Making a mark at USC

 Chima was offered admission from several top colleges, but what sold him on USC were the people and the flexibility of the biomedical engineering program – the only one in the country that offered four tracks: “a general track, an electrical engineering track, a mechanical engineering track and a biochemical engineering track.”

“Visiting the Facebook group of newly admitted students, I could feel the eagerness and the excitement of people wanting to go here,” said Chima.

He jumped right into that excitement, joining the National Society of Black Engineers, Trojan Health Connection, and many more clubs and organizations. At USC, he found mentors in faculty like Brittany Kay who teaches BME 101 and who, Chima remembered: “would respond to my emails even at 1 a.m.” Then there was Cristina Zavaleta, assistant professor of biomedical engineering, who taught Chima’s BME 425 and “who got me so excited about biomedical imaging!”

However, it is service of humanity that will be Chima’s major takeaway from his Trojan education.

“In all the leadership roles and extracurricular projects I took at USC, there was always this overarching question of how this will help or benefit society or the immediate community,” Chima said. “This was something my professors, the faculty I conducted research with, my mentors and even Dean Yortsos reinforced when they spoke to me.”

Chima is excited for his future position at Oracle, where he will apply skills obtained at USC. Photo by: Tilden Chima

“This particular way of viewing my actions as being part of a greater mission of service to humanity has colored my worldview since high school and much further in college. I would be taking that with me as I move on to the workplace.”

What’s Next?

 Chima will now put his network, education and experiences to work in a position as a full-time associate solutions engineer at Oracle.

“I will be taking Oracle’s software products that have already been built – extend them with my coding skills and integrate them with other Oracle products thereby building a ‘solution’ that is tailored to our client’s specific needs,” Chima explained.

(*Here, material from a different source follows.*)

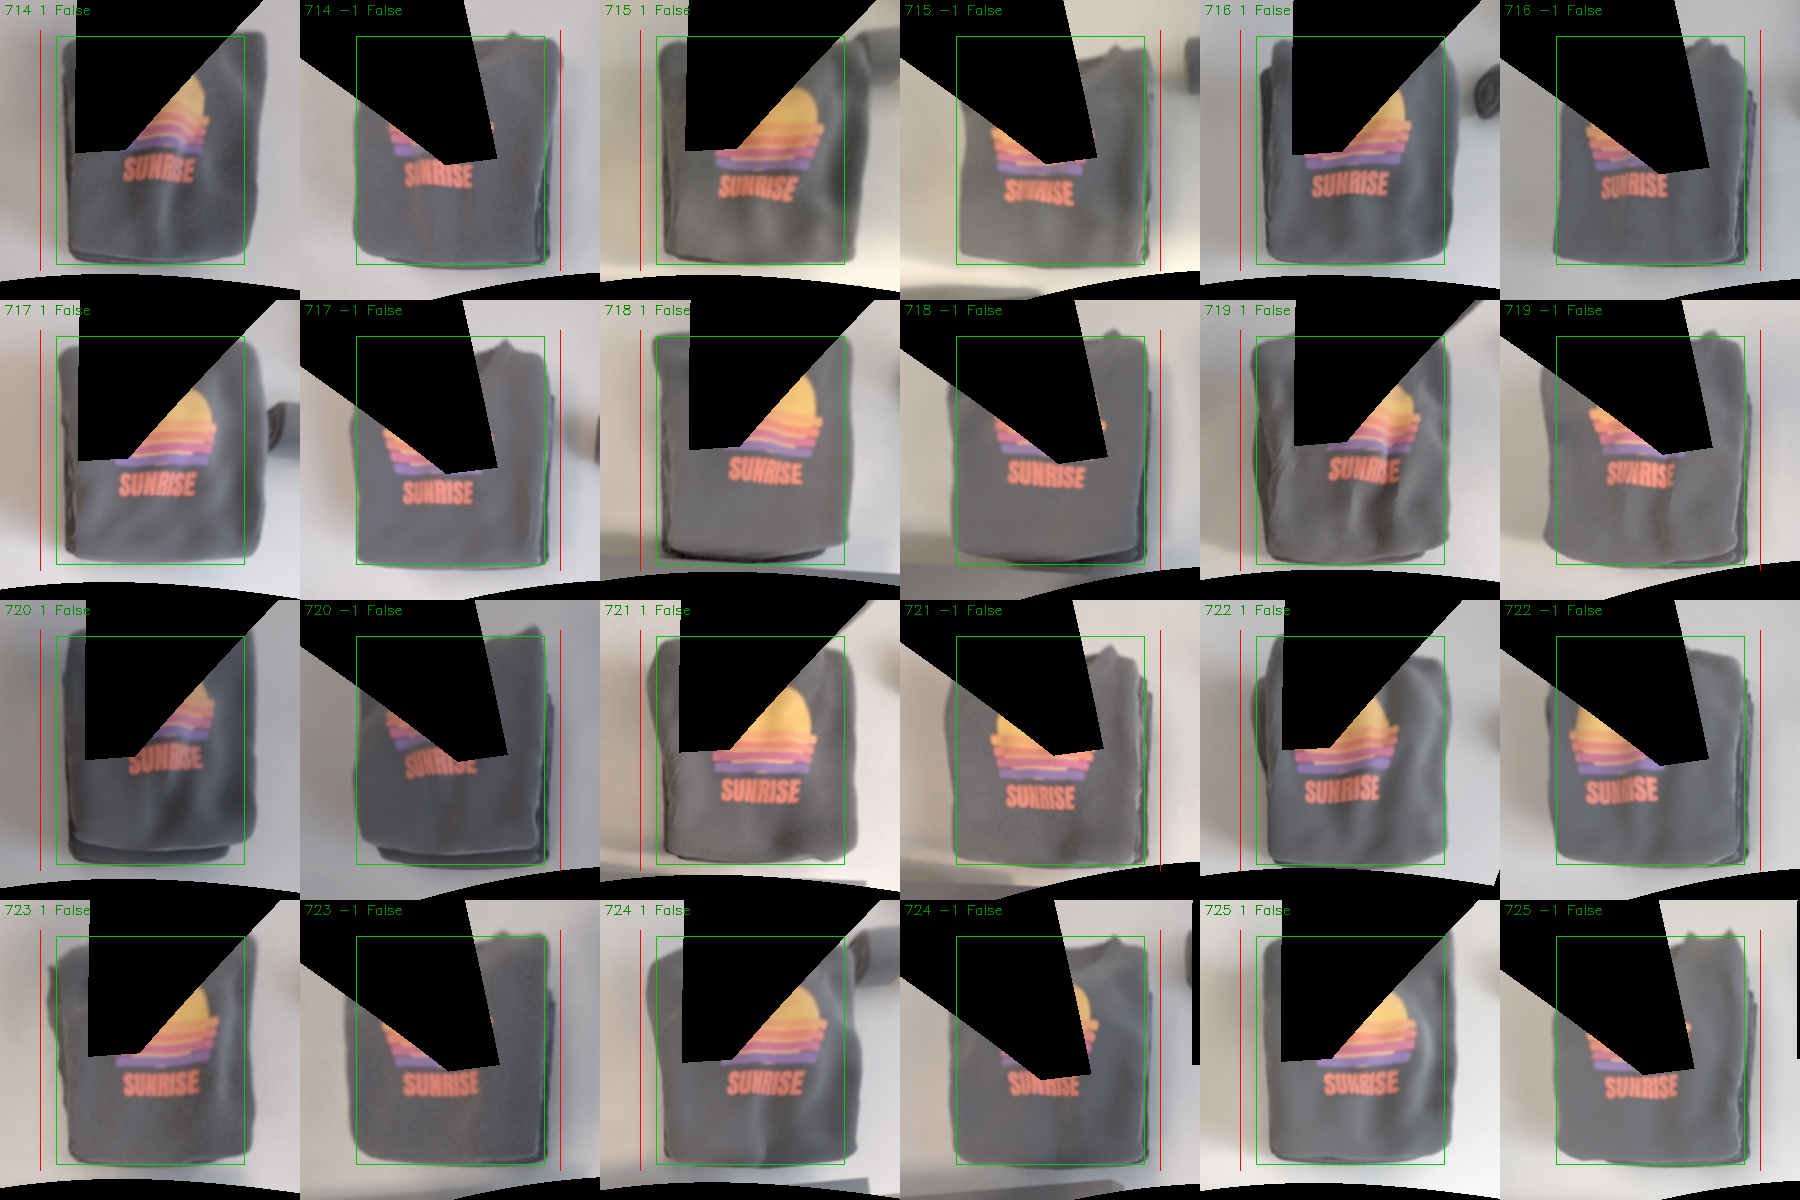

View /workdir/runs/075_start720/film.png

Chima sees it as a perfect fit, allowing him to blend his business consulting, sales and engineering skills into multinational projects.

If he ever needs advanced coding help, he can turn to his fellow Trojan and sister, Kourtney Chima, a junior in computer science and computer engineering, who organized this year’s Hack SC Jr’s Hackathon.

The Chima name will certainly resound at USC on May 11, 2018. Tilden Chima, who will be graduating with high honors is also one of 44 Grand Challenges Scholars. He will bear the flag of the graduating class of engineers at the 135th Commencement Ceremony.